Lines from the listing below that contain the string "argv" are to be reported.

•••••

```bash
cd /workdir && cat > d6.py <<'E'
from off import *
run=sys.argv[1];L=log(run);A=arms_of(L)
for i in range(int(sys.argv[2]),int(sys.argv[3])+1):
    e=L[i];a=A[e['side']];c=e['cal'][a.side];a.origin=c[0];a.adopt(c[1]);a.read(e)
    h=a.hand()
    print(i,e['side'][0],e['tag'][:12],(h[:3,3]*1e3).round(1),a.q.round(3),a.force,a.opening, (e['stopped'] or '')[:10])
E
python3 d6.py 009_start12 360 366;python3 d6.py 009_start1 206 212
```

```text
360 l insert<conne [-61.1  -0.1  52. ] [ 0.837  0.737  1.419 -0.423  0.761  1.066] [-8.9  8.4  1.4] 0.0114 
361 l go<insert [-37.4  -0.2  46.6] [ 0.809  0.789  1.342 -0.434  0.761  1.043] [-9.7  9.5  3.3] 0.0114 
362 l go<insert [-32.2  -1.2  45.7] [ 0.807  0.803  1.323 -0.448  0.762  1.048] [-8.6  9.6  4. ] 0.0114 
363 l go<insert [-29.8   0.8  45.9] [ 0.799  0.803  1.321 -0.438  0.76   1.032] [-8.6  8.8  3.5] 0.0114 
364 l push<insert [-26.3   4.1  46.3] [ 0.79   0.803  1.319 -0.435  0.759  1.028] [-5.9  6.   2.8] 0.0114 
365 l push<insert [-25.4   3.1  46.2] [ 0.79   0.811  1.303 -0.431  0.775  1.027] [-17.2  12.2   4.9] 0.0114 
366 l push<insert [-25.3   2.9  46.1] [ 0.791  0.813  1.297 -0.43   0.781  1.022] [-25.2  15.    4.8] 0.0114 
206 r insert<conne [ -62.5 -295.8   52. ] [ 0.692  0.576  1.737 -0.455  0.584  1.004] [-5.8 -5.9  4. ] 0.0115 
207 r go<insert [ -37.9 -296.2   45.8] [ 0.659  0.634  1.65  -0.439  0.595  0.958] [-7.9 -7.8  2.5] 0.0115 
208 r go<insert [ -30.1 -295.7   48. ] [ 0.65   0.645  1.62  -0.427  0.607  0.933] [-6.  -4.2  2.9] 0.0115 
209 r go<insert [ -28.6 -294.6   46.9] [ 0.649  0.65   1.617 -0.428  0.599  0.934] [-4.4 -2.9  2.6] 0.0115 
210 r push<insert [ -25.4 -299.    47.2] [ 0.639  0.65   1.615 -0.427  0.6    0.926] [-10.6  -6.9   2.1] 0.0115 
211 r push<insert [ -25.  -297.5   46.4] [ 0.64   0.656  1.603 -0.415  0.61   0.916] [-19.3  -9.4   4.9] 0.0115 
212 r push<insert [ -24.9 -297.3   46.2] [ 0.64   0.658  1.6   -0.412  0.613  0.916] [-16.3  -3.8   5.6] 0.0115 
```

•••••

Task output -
run=sys.argv[1];L=log(run);A=arms_of(L)
for i in range(int(sys.argv[2]),int(sys.argv[3])+1):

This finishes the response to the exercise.